This week I was given the question: How do I stop my sins from weighing me down?
The short answer is: strip them off! The longer answer is: run in such a way that you long to strip them off.
Hebrews 12:1 Therefore, since we are surrounded by so great a cloud of witnesses, let us also lay aside every weight, and sin which clings so closely, and let us run with endurance the race that is set before us, 2 looking to Jesus, the founder and perfecter of our faith, who for the joy that was set before him endured the cross, despising the shame, and is seated at the right hand of the throne of God.

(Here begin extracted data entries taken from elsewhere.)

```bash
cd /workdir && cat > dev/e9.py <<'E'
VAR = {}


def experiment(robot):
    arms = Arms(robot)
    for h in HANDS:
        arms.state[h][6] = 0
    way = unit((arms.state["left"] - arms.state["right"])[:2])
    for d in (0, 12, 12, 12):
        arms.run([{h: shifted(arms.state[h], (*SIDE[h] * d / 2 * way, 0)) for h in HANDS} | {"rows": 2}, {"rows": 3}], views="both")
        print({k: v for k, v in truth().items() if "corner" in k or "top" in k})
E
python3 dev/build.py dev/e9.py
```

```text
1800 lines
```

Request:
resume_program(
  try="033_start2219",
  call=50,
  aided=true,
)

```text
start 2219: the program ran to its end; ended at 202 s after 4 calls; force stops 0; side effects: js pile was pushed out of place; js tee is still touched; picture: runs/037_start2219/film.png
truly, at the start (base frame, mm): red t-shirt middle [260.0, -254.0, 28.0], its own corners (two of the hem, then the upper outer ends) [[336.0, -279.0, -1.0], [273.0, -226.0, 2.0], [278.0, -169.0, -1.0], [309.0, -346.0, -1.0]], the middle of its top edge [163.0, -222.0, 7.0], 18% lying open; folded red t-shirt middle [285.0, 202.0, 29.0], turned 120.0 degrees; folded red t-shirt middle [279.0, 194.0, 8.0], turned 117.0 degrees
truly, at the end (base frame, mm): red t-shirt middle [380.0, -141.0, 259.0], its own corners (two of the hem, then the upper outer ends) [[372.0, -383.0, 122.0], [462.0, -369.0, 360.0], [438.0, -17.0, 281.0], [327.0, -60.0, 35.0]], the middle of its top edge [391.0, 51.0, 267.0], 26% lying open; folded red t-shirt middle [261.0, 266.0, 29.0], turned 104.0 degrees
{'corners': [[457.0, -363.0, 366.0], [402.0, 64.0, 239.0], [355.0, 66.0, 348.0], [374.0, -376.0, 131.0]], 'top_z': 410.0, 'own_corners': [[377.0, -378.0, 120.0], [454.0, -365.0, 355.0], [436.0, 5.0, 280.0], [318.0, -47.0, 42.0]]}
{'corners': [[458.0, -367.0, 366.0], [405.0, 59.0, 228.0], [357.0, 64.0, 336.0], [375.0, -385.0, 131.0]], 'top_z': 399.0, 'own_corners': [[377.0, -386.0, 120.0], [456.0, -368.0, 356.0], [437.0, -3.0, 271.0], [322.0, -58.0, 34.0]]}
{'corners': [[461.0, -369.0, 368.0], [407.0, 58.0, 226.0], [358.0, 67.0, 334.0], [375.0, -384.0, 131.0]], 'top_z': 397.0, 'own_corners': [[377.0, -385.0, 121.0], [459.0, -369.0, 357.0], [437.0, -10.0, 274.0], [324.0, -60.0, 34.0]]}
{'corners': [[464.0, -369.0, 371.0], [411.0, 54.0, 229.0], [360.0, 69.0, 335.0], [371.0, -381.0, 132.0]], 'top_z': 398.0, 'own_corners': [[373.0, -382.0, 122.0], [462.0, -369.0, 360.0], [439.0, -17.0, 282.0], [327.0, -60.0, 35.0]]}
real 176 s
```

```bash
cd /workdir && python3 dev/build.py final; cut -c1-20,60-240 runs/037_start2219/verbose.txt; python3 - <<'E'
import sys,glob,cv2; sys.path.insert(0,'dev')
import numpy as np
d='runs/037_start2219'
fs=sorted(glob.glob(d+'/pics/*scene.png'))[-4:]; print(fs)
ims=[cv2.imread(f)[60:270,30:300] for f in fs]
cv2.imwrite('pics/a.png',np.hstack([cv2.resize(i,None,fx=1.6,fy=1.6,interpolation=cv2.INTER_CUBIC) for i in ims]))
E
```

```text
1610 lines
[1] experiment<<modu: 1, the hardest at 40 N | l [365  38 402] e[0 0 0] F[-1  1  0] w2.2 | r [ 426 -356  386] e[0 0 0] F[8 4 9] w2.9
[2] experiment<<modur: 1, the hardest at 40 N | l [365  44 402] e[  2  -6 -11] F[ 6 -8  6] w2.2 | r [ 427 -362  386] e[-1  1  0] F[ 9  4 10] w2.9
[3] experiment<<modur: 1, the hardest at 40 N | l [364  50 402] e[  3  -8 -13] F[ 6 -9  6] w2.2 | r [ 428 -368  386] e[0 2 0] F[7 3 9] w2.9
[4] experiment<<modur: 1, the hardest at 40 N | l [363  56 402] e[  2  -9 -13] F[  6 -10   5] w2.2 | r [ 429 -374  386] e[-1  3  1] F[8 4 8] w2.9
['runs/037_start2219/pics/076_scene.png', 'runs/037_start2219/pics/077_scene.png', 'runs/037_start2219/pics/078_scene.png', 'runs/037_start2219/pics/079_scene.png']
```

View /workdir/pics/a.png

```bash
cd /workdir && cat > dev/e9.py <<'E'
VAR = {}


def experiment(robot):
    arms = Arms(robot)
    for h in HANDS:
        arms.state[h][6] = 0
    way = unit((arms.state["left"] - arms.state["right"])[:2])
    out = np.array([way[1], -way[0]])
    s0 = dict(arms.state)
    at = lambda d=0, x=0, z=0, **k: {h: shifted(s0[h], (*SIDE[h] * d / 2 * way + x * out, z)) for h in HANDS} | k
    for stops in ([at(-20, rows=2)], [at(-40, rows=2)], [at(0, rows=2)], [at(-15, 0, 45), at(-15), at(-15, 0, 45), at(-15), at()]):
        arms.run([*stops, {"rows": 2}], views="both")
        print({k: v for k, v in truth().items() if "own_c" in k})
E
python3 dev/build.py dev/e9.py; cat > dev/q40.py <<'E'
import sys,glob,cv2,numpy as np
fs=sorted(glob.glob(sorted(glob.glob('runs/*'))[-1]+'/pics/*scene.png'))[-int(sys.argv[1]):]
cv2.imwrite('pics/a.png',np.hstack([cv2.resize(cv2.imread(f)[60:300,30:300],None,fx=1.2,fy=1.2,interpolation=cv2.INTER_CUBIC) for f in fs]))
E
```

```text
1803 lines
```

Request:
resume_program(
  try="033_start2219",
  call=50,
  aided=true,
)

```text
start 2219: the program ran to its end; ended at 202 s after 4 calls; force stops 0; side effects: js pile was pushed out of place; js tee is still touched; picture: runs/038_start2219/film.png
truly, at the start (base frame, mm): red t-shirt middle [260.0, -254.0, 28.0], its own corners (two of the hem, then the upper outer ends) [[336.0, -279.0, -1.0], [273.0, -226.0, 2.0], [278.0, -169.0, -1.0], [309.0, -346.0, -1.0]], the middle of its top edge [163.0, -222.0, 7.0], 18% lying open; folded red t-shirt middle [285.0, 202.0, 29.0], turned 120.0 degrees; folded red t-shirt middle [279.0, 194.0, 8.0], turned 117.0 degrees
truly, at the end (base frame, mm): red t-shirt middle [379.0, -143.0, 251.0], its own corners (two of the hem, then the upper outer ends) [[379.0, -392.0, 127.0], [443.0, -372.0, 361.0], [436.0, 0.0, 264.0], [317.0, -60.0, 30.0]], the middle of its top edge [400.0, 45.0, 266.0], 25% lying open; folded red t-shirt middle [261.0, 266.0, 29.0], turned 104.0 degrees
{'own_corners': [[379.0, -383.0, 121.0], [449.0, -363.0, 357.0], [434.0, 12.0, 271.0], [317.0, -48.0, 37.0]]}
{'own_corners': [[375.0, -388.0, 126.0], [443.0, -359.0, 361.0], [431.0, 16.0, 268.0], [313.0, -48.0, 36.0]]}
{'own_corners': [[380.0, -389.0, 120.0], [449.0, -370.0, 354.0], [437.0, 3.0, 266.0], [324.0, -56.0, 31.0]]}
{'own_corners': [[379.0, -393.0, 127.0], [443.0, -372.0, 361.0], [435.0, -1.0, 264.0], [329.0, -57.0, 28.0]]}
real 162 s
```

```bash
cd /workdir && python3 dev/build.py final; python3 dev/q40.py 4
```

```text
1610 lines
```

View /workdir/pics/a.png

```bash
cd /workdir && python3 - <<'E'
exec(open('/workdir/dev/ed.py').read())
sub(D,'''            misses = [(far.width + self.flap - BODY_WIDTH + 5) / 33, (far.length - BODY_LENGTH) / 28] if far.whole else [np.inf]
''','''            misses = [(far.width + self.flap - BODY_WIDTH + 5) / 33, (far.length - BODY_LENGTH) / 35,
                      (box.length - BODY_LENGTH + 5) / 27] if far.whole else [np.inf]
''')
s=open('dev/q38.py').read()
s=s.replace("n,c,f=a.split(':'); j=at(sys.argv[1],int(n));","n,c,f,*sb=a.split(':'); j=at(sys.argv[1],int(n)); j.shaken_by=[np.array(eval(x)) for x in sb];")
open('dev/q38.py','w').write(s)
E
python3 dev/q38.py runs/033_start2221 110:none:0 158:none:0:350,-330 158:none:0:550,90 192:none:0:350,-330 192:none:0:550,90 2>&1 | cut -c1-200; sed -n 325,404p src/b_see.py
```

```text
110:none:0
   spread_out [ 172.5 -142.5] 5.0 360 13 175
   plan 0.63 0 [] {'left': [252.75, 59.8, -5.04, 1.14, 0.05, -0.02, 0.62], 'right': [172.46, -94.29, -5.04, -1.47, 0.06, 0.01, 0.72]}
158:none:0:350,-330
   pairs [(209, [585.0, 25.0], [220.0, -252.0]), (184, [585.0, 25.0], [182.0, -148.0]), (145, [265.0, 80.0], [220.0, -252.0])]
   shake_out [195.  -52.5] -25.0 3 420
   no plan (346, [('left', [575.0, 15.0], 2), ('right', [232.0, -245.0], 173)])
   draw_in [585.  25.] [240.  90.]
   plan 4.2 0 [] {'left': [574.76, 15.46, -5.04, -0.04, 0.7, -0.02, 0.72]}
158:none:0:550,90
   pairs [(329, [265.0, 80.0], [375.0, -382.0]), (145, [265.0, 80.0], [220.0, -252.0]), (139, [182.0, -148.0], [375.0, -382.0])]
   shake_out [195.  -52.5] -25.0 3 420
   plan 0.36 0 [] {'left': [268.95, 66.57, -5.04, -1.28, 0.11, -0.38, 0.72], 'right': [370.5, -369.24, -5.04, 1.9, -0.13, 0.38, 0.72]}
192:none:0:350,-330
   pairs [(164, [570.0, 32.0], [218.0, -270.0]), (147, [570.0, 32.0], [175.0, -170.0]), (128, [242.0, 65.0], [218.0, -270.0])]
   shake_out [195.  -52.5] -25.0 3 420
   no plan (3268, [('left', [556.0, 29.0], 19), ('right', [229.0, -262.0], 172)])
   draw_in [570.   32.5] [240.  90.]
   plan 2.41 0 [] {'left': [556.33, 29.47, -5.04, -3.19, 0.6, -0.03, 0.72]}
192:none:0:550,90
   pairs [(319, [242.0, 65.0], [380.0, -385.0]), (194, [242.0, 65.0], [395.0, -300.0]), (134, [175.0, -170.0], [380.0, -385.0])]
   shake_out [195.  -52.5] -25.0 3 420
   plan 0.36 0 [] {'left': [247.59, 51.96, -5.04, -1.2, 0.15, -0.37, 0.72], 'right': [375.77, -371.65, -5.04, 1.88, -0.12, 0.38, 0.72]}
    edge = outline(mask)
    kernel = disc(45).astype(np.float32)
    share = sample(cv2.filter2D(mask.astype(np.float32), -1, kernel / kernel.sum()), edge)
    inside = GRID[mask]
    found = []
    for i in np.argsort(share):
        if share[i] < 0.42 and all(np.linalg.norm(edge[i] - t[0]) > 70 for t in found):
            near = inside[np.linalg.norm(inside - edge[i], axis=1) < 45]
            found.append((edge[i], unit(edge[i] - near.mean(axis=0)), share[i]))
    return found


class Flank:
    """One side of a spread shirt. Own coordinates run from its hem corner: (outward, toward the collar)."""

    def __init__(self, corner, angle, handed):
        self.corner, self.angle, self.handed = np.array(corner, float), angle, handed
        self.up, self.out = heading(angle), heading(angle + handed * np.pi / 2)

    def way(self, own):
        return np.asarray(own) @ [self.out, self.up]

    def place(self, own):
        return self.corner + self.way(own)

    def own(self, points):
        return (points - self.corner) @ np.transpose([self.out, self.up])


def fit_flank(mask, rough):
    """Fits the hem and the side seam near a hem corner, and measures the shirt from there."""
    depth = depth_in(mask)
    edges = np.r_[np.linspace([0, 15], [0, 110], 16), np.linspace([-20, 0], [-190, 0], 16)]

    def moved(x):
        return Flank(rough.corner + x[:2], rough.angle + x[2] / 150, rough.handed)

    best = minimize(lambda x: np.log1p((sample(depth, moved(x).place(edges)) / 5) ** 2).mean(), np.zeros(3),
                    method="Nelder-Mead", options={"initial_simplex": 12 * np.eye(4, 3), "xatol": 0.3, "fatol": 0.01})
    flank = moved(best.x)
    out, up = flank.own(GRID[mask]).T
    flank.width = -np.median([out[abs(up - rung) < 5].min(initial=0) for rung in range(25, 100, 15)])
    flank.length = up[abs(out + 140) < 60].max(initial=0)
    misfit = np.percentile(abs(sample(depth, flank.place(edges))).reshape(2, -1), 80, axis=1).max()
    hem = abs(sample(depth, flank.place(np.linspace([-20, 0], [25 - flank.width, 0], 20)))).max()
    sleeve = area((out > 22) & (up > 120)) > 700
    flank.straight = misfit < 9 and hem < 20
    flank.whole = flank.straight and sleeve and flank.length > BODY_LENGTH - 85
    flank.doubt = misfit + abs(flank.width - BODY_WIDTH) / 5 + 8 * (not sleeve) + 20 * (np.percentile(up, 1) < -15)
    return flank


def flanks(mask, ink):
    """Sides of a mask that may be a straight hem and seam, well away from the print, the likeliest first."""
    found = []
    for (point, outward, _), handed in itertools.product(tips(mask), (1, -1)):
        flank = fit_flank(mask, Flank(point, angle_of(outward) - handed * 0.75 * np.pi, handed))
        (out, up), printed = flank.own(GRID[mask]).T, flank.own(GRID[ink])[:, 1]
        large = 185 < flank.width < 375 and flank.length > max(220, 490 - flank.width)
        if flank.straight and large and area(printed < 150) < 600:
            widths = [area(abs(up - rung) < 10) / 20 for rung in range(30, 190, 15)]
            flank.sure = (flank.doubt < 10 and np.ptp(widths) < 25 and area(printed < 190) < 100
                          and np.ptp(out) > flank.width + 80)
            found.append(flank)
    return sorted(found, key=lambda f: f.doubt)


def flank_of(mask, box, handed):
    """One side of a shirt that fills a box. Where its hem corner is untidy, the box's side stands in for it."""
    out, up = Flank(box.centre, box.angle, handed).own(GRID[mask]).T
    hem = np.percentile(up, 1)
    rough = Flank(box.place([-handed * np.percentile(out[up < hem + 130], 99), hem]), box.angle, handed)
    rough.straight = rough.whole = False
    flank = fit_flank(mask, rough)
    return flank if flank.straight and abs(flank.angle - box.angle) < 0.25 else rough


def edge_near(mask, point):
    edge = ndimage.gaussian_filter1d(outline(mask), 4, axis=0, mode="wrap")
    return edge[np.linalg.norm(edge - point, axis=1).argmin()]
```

This describes a marathon race and suggests that if we are to effectively complete the race marked out for us, we will need to strip off everything that slows us down. The writer describes these as weights and sins.
Weights are not necessarily sins - they are all the unnecessary baggage that when added to our lives has the cumulative effect of making us sluggish and slow in our Christian race.
Sins are like sticky vines and roots that easily trip us up, cling to us and slow us down, or overhang the path deceiving us into sidetracks.
The Hebrew Christians to whom this letter was written, had lost their 'fight'. They were no longer living on a competitive footing. They had become soft and distracted and were in danger of slipping away and fading to the rear of the pack so they failed to finish the race. The writer is urging them to get running!
It seems that if we get running, we will very quickly become aware of the surplus weight that is slowing us down and the sins that easily entangle us. Faithful running down the path Jesus has marked out for us, will soon get us discarding our unnecessary baggage and breaking through the sins that easily blocked our path when were were moving so sluggishly and aimlessly that we were making little or no progress at all.
1 Corinthians 9.24 Do you not know that in a race all the runners run, but only one receives the prize? So run that you may obtain it. 25 Every athlete exercises self-control in all things. They do it to receive a perishable wreath, but we an imperishable. 26 So I do not run aimlessly; I do not box as one beating the air. 27 But I discipline my body and keep it under control, lest after preaching to others I myself should be disqualified.